Hibernate, MySQL, relationship between batches, JDBC connections and JDBC statements


Currently working on an application which uses hibernate and MySQL. I saw the following output in my Logs which surprised me:

Hibernate: select user0_.id as id1_3_, user0_.email as email2_3_, user0_.name as name3_3_ from test_user user0_ order by user0_.name asc limit ?, ?
Hibernate: select count(user0_.id) as col_0_0_ from test_user user0_
2022-05-11 10:49:23.650  INFO 21384 --- [           main] i.StatisticalLoggingSessionEventListener : Session Metrics {
    441906 nanoseconds spent acquiring 1 JDBC connections;
    0 nanoseconds spent releasing 0 JDBC connections;
    2709671 nanoseconds spent preparing 2 JDBC statements;
    8478990 nanoseconds spent executing 2 JDBC statements;
    0 nanoseconds spent executing 0 JDBC batches;
    0 nanoseconds spent performing 0 L2C puts;
    0 nanoseconds spent performing 0 L2C hits;
    0 nanoseconds spent performing 0 L2C misses;
    0 nanoseconds spent executing 0 flushes (flushing a total of 0 entities and 0 collections);
    16820 nanoseconds spent executing 2 partial-flushes (flushing a total of 0 entities and 0 collections)

I did not expect this output because:

  • There are 2 queries which correspond with the 2 JDBC statements
  • There are 0 batches
  • There is only one JDBC connection

What I expected was one of the following:

  • 1 batch, 2 statements, and one connection to execute the batch
  • 0 batches, 2 statements, 2 connections (one for each statement)

How is it possible to have 0 batches and still execute the 2 queries within one connection?

>Solution :

It sounds like you think batch == transaction, but that is not the meaning used in JDBC. In Java/JDBC, batch execution has a specific meaning, and I assume that Hibernate uses the same meaning: executing multiple update/delete/insert statements using Statement.executeBatch().
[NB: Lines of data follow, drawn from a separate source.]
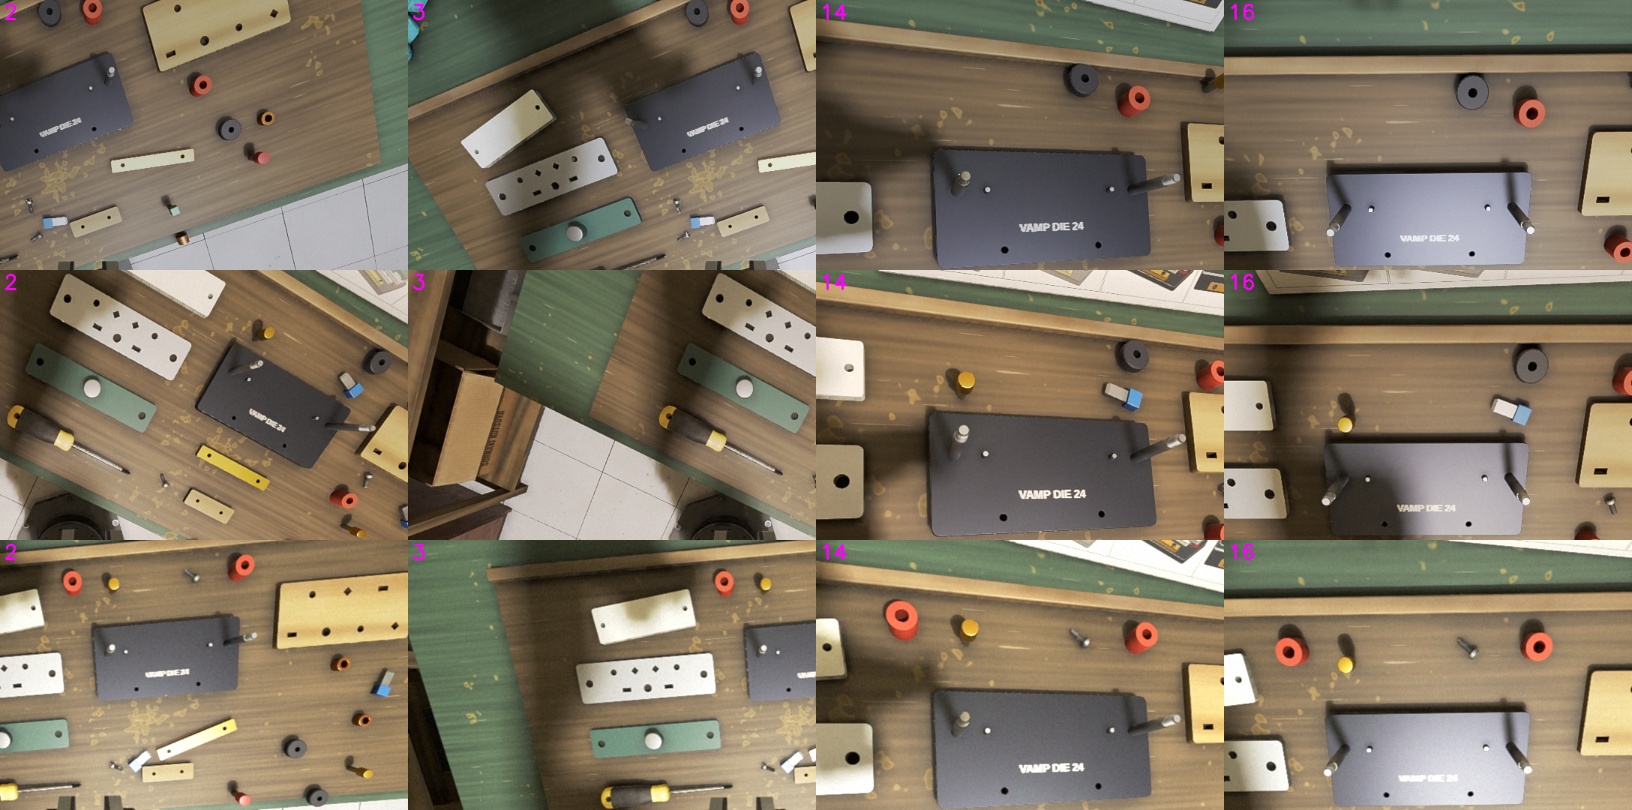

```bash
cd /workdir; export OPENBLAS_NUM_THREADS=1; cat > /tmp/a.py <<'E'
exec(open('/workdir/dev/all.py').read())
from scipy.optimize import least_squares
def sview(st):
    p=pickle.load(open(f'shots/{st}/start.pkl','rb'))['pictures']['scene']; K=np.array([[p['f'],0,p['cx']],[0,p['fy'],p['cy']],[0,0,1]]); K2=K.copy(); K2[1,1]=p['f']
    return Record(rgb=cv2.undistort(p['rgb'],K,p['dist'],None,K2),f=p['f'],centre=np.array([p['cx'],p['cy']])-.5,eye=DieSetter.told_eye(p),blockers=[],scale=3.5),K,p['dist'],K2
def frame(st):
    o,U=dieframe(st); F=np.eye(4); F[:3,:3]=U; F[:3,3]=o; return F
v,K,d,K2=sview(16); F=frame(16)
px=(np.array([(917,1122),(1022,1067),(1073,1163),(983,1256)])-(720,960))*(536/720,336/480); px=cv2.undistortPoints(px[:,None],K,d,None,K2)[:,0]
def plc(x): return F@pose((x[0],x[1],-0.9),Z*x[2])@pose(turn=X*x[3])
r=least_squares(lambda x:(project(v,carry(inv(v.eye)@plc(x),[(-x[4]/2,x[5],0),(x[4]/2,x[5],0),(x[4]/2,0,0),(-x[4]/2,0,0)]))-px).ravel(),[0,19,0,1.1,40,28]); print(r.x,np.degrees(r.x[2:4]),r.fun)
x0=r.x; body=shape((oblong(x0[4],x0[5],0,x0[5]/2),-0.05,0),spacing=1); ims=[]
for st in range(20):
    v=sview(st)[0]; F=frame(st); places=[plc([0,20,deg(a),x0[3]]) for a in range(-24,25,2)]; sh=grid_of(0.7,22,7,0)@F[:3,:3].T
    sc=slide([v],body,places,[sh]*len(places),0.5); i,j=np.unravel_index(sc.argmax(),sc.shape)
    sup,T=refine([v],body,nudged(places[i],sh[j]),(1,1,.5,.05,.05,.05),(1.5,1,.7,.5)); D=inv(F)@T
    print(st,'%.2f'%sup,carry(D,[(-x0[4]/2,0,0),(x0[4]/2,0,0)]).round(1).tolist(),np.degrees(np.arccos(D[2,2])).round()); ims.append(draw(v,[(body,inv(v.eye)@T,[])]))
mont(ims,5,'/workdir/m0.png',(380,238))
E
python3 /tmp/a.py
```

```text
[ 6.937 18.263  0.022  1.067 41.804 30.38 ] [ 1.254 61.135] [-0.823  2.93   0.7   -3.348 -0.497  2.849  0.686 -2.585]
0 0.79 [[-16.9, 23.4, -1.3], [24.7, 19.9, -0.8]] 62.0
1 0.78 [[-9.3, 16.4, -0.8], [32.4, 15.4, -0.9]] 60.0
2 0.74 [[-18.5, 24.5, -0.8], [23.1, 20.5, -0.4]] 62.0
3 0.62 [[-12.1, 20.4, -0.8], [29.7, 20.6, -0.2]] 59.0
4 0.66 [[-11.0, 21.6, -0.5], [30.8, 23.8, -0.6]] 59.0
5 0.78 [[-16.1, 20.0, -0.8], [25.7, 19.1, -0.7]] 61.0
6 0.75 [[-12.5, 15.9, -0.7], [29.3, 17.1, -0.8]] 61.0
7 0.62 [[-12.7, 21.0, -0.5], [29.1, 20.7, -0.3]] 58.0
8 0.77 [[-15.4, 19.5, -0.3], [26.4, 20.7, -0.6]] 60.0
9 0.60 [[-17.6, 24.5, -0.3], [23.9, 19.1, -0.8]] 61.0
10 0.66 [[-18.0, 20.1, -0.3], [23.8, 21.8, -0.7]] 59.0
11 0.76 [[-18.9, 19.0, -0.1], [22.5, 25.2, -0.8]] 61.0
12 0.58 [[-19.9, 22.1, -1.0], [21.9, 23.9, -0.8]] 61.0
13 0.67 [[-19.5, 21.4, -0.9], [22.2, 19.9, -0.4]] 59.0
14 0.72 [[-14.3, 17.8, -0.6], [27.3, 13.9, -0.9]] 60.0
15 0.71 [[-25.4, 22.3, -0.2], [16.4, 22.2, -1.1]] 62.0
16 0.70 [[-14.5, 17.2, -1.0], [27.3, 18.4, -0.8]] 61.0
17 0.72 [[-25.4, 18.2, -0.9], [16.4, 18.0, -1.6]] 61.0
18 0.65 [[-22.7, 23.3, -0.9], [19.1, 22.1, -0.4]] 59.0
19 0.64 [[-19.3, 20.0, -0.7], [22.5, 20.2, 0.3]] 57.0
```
That definitely doesn’t apply here, because you can’t batch selects in JDBC, and even for update/delete/insert you would generally only batch if there are multiple sets of parameters to execute on a single prepared statement.

Here, Hibernate executes the first statement, and then the second, on one and the same connection (and in the same transaction). Depending on the needs, it might interleave processing of the result sets of both select statements (JDBC allows multiple open result sets from different statement objects when not in auto-commit).